During my trip to New York this past September, another couple took my fiancé, and I and one other friend, to The Dutch. As soon as we sat down to eat, one of the things they were raving about the oysters and ordered them.
Back tracking a bit, I’m a midwestern girl who is perfectly content with Velveeta shells and cheese. When I eat fish, it’s mostly popcorn shrimp or fish sticks. I’m quite picky with food, but over the years have completely opened my mind to trying new things. I’m so glad I have.
Anyway, back to the oysters.
I was open to trying them, I was just nervous I was going to eat it wrong. It felt like a shot to me–you have to take it quick and you can’t mess it up.
They taught me how–take the fork and loosen it up then take it in. Chew it a little bit then swallow. It’s nothing to actually be chewed like normal food.
Not too hard, right?
I loosened it up a bit then went all in. However it did get a smidge stuck, so my first taste was just the water. It was salty and very much tasted like the ocean. It was so fresh.
I didn’t want to ruin it, so I quickly was able to finish the rest of it. Chewing it was different. It has a different texture, definitely not something you can continuously chew. It went so quickly it really wasn’t that bad. I’m not sure if I’ll ever eat oysters again, but I’m definitely glad I tried them.
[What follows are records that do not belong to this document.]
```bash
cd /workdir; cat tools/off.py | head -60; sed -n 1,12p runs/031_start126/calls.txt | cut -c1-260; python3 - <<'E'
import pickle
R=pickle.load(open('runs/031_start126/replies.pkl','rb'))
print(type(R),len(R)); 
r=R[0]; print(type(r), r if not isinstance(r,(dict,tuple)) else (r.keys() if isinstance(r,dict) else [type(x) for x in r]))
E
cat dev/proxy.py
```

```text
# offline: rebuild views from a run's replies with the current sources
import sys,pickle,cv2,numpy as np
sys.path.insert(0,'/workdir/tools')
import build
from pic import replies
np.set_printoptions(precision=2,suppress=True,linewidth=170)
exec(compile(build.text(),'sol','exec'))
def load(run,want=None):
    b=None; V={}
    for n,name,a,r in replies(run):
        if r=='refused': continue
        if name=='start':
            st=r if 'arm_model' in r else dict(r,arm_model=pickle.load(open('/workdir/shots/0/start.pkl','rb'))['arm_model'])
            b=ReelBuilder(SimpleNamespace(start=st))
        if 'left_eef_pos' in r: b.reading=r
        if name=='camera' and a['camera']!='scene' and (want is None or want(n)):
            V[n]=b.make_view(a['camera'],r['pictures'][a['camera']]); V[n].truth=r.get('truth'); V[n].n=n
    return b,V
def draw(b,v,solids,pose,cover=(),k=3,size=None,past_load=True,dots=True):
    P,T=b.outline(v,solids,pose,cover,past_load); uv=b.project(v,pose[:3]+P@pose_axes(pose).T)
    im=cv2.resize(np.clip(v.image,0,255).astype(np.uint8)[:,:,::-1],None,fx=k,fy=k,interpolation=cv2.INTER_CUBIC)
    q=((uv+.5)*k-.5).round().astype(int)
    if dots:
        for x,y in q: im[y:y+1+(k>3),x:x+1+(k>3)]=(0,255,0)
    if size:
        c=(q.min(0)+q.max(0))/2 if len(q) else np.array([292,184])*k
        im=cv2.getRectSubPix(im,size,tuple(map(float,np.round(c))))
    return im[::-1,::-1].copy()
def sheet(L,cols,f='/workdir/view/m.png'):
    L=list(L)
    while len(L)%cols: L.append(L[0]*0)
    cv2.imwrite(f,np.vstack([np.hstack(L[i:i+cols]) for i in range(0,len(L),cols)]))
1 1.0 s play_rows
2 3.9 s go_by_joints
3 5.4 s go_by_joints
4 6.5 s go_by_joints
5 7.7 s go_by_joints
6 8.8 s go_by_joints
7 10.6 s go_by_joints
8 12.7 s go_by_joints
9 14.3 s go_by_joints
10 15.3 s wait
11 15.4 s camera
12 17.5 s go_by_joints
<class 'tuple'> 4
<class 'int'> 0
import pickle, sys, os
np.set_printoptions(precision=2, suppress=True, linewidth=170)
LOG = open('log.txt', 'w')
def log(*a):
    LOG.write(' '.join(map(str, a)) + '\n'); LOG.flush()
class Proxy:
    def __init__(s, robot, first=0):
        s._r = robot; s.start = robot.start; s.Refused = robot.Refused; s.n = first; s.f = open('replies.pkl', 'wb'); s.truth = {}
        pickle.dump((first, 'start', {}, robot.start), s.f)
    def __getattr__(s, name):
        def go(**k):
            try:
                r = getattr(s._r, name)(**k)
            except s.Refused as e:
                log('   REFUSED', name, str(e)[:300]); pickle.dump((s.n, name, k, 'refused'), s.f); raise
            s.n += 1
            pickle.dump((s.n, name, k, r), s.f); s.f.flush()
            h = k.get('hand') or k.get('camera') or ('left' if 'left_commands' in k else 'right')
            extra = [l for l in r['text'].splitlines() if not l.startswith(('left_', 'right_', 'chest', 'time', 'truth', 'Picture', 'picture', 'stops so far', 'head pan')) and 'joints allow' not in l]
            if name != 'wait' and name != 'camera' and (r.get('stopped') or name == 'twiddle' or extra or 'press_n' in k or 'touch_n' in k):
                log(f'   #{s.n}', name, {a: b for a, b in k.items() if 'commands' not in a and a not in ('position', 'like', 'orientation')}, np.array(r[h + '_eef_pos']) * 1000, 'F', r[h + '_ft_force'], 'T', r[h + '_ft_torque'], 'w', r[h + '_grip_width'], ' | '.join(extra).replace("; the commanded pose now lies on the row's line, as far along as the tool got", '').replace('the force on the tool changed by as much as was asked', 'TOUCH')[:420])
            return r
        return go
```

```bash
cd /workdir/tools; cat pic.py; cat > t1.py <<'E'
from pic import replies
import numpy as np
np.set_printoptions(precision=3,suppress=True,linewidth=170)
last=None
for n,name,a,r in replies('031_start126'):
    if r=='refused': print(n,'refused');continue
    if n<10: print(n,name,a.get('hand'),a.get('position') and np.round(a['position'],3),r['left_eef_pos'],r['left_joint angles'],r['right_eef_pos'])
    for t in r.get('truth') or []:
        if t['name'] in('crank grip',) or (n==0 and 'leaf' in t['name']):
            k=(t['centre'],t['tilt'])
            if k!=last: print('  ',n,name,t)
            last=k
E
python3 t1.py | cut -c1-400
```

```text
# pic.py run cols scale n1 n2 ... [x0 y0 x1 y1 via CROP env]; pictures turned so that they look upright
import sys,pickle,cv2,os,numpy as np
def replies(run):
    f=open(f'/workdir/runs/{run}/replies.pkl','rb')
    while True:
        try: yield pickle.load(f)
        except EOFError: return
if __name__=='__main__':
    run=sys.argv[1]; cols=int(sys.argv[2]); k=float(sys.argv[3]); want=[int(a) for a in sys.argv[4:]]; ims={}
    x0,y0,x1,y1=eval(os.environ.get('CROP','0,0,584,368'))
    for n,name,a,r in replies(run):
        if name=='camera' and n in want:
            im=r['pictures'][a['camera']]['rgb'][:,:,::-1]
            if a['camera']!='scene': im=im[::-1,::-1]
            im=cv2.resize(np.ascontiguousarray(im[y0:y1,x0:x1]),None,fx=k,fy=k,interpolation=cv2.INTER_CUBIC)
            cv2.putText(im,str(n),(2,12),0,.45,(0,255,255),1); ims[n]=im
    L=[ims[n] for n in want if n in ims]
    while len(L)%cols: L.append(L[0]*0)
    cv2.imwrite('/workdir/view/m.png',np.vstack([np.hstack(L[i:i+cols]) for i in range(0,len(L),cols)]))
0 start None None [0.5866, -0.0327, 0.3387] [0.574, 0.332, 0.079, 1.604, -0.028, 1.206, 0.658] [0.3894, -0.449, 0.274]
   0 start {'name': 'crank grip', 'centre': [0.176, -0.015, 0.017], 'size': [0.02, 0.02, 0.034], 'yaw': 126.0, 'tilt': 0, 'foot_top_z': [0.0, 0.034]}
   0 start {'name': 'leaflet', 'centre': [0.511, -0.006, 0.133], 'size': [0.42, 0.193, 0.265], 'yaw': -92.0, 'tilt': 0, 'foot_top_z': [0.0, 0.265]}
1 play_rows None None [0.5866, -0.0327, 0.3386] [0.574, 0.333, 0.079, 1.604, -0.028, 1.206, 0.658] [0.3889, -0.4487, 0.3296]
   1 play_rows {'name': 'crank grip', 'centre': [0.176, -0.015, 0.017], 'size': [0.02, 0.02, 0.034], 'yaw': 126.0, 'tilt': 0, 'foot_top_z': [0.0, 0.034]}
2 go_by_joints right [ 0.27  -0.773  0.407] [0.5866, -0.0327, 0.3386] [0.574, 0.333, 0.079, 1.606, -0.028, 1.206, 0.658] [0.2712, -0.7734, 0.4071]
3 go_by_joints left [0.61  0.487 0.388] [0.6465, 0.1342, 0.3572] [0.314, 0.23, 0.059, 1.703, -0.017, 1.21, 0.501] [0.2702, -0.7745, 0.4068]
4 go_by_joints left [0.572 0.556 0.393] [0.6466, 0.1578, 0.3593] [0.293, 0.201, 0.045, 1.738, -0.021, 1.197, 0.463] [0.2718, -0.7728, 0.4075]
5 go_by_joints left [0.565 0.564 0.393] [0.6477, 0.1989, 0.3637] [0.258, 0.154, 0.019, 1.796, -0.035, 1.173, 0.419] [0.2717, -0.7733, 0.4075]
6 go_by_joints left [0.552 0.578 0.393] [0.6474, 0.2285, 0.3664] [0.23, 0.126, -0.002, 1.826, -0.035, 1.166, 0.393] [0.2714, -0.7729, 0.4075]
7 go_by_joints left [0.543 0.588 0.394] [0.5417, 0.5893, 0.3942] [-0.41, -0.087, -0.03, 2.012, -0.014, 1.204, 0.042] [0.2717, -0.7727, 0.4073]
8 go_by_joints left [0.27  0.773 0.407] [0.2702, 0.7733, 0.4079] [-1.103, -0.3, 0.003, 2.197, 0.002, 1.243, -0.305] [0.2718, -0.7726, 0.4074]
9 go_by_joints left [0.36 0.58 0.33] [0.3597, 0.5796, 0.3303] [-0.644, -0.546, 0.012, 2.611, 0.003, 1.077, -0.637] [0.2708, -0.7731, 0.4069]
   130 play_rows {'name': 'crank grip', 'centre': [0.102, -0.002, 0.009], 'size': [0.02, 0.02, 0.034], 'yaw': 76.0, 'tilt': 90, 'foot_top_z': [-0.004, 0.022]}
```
There was a slight panic attack after I ate it, wondering if I had a shellfish allergy. I don’t think I’ve had much shellfish that I know of, and since I’m allergic to peanuts and potatoes, I wondered. All was good though, no anaphylactic reaction. However I did have a small rash on my chest and back that I’d noticed that night, so perhaps I shouldn’t eat the oysters again. I did once!
And as for the rest of the meal, it was phenomenal. We had little oyster sandwiches, spicy lamb tacos, beets with smoked egg, apple and yogurt dressing, smoked ricotta ravioli with tomato and soft herbs and so much more. Never in a million years did I think I’d try any of that. (I take that back, I was excited about the ricotta ravioli). Sometimes you just need to open your mind a little bit.